Mobile App Survey results

Mobile app usage in retail

Apple iPhone 5 mobile payment wild card

The new iPhone 5 with iOS 6 is due to be released in September.  Historically Apple has set the trends in Smart Phones which others have followed, but this time around the iPhone 5 will need to respond to the challenge laid down by the Android phones some of which already have Near Field Communications (NFC) payment capabilities.  Rumours are rife that Apple will integrate NFC with the new iOS 6 Passbook iWallet, giving Apple the ability to leverage markets such as mobile payments, ticketing, coupons, loyalty programs and secure access.

It is estimated that Apple has over 250 Million active registered iTunes accounts each with valid Credit Card details to allow for app purchases, which would give Apple a significant advantage in the mobile payments race making Apple the Wild Card in the mobile payments pack.

See the full article here.

PayPal in race with Square for Mobile Payments

PayPal is racing with Square and other tech companies to become the mobile payments service of choice as consumers increasingly use smart phones to make purchases in shops, restaurants and other retail outlets.  PayPal a subsidiary of eBay has a significant advantage with over Square with over 113 Million active registered accounts across 190 markets.

In May this year PayPal announced that they had made deals with 15 USA retailers including Home Depot, Toys R Us, JC Penney and Barnes & Noble to utilise the PayPal Here payment system.  PayPal has also signed agreements with Verifone, Ingenico and Equinox Payments to get PayPal’s payment technology onto their networks of payment terminals.  The full article can be found here.

This week news also emerged that McDonalds are currently testing PayPal Here in 30 McDonalds stores in France with the objective of cutting down the payment transaction time by using customer PayPal accounts.  if this is successful, it would open up a potential market for PayPal in 30,000 McDonalds stores globally.  See the full article here.

Starbucks Square’s deal shakes up Payment Industry

A couple of weeks ago Square Inc a two year old San Francisco start-up founded by Twitter co-founder Jack Dorsey, announced that they will be taking over the processing of all the payments for Starbucks 7,000 USA retail stores.  As part of the deal Starbucks will be investing $25 Million in Square and Starbucks CEO Howard Schultz will join the Square board. The Wall St Journal article on the announcement is here.

Starbucks acquired its stake as part of a $200 Million funding round that valued the company at $3.25 Billion (twice what it was valued a year ago).  If you have 17 minutes to spare the WSJ video interview of Schultz and Dorsey on the link above is worth watching.

Initially, the Pay with Square application will allow Starbucks customers to show their mobile phone and mention their name to complete the payment in a Starbucks store (by scanning a 2D barcode on the phone).  Later Geo Location functionality on the smart phone will be used to identify customers who have checked into the store and allow other associated smaller retailers in the area to promote special deals to the customer on their phones (even using Starbuck loyalty points).

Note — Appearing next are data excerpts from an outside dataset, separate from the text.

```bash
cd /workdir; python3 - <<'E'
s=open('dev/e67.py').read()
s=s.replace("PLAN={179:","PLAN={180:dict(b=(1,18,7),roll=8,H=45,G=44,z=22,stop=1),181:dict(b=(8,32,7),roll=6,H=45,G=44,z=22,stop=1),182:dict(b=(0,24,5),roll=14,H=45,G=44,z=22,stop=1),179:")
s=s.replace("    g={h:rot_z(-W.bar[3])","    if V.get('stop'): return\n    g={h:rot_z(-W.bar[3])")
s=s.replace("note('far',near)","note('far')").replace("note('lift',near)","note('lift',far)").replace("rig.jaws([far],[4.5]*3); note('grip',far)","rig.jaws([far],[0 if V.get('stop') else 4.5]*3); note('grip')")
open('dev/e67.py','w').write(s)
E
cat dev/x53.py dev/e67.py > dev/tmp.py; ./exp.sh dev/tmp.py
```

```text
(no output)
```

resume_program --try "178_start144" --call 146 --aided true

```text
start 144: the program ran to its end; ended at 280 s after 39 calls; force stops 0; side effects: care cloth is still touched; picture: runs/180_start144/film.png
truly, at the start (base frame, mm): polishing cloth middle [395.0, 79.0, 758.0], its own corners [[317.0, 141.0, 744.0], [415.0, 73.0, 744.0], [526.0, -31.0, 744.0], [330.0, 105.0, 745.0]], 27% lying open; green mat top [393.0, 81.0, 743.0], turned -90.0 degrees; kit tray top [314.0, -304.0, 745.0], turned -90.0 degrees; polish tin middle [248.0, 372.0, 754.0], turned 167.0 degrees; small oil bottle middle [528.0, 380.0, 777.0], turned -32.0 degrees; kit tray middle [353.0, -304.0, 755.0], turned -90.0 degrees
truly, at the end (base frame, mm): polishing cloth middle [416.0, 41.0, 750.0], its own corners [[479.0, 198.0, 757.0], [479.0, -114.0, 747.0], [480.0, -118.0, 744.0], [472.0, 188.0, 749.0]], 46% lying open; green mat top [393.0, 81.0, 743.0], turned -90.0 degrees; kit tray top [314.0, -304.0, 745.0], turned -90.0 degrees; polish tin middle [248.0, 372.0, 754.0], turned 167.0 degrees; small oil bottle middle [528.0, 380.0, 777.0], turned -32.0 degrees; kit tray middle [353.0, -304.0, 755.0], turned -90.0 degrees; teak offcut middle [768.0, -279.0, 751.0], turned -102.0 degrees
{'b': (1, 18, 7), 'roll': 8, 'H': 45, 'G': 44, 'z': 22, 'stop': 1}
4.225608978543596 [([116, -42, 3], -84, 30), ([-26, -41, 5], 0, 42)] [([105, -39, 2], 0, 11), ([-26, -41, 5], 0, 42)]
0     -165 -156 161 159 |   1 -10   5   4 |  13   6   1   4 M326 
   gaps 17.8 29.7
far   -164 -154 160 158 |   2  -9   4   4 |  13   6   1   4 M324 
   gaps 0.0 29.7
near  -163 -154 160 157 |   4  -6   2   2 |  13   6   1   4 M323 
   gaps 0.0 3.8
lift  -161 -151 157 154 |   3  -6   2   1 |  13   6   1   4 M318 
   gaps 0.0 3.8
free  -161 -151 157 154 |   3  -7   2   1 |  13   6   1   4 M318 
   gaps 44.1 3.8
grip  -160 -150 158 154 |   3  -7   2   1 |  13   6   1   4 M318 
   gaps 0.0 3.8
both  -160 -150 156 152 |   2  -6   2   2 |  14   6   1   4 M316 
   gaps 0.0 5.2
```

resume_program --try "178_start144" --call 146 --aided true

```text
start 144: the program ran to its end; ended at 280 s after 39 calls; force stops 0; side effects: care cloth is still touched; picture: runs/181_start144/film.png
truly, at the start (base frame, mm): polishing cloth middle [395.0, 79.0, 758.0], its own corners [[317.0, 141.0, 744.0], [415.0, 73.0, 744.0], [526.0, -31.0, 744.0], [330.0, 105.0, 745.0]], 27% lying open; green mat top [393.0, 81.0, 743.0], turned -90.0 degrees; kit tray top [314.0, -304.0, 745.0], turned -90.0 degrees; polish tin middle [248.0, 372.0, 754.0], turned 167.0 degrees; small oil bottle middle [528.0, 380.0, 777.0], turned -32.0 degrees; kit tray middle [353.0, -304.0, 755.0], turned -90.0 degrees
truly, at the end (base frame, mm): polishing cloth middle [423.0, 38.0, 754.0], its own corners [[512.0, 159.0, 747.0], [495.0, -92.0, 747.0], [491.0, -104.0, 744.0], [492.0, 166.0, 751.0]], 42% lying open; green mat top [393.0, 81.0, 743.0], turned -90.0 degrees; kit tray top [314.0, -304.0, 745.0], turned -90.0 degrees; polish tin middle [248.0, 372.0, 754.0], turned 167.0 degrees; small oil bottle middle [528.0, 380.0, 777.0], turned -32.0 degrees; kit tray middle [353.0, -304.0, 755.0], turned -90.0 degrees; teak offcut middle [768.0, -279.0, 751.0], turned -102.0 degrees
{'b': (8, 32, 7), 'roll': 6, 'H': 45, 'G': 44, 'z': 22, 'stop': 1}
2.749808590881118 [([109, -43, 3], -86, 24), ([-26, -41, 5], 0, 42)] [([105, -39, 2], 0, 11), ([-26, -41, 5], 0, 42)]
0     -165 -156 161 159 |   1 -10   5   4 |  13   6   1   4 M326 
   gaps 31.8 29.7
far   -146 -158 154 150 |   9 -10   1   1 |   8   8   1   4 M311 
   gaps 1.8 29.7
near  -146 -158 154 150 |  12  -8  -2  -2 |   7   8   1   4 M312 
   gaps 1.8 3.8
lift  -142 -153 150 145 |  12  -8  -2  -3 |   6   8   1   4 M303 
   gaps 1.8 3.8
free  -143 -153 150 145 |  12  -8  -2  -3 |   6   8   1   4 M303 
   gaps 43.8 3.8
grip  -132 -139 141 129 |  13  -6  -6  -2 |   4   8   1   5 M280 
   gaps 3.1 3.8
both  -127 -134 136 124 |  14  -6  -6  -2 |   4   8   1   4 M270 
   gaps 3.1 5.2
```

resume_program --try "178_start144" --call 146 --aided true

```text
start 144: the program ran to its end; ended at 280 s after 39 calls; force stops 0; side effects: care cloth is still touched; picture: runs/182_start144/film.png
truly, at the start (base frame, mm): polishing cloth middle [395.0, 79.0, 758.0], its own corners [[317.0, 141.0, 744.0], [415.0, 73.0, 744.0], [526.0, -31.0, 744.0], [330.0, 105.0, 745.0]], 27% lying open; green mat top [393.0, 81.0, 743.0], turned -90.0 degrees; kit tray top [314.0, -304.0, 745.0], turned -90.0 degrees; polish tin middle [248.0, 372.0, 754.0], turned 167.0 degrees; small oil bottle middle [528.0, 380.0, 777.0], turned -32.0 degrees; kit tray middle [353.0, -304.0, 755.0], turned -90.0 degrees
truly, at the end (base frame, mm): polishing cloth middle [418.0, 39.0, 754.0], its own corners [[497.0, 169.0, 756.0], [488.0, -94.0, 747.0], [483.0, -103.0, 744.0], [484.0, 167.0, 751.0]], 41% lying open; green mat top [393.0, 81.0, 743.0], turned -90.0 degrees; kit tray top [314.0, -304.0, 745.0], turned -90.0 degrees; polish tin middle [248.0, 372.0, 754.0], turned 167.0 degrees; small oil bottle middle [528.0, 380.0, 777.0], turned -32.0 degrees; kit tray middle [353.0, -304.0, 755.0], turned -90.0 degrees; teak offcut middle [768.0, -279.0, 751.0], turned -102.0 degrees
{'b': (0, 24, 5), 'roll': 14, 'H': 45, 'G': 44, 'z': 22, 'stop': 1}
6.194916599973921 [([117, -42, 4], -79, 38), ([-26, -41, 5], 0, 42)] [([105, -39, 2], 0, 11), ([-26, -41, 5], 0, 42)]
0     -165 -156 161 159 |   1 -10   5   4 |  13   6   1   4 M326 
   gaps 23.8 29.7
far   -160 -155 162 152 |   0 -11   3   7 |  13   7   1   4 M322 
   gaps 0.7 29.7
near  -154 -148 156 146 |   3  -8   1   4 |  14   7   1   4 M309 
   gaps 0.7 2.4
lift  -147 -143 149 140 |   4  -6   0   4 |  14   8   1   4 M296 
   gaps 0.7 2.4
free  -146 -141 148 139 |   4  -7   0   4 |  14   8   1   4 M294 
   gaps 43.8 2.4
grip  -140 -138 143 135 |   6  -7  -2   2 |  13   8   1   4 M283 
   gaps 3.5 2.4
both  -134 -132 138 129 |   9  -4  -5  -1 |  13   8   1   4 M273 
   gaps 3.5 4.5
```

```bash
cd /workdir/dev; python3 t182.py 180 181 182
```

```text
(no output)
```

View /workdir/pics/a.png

Square was previously known for its white Square dongle that plugged into the audio socket of the iPhone and iPad to accept Credit Card payments that was used by numerous small businesses and taxi’s in the USA.  This was a significant departure for them and would increase their payment processing capacity significantly (before Starbucks it was already estimated at $6 Billion p.a. – Starbucks could more than double this).
Shortly after the announcement shares in traditional EFTPOS Payment processor Verifone, with a significant slice of the US and international payments market (estimated at $10 Billion p.a. in the USA alone), dropped more than 10% on the USA share market and prompted their CEO to quickly make a statement saying the deal was good for Verifone as they had been busy adapting to the burgeoning mobile payments market as well and had released a Square-like mobile service called Sail.  See the article here.

A week later news also came out that Wal-Mart, Target and 7-Eleven in the USA had joined together and were developing a “mobile payment network” to allow customers to pay with their smartphones.  The system, known as Merchant Customer Exchange, will be driven by the retailers themselves and would include a number of other retailers including Best Buy, Sears, CVS and Publix.  They are in discussions with banks and payment networks and were looking integrate their promotions into the payment processing application.  The Article is here.

With all the talk around mobile payments a number of the traditional (and some new) payments companies have joined together to form a Mobile Payments Committee as part of the Electronics Transactions Association, hoping to define the future of commercial mobile transactions.  The companies include Visa, MasterCard, Amex, all the USA mobile phone carriers, Google, ISIS and PayPal (significantly Apple and Square were not included).

August has been a big month for mobile payments, topped off as McDonalds has now just announced that they are trialling a new mobile payment system using PayPal Here in 30 locations in France.  PayPal has also struck deals with more than 15 large retailers in the USA including Home Depot and Office Depot to accept PayPal payments (see next post).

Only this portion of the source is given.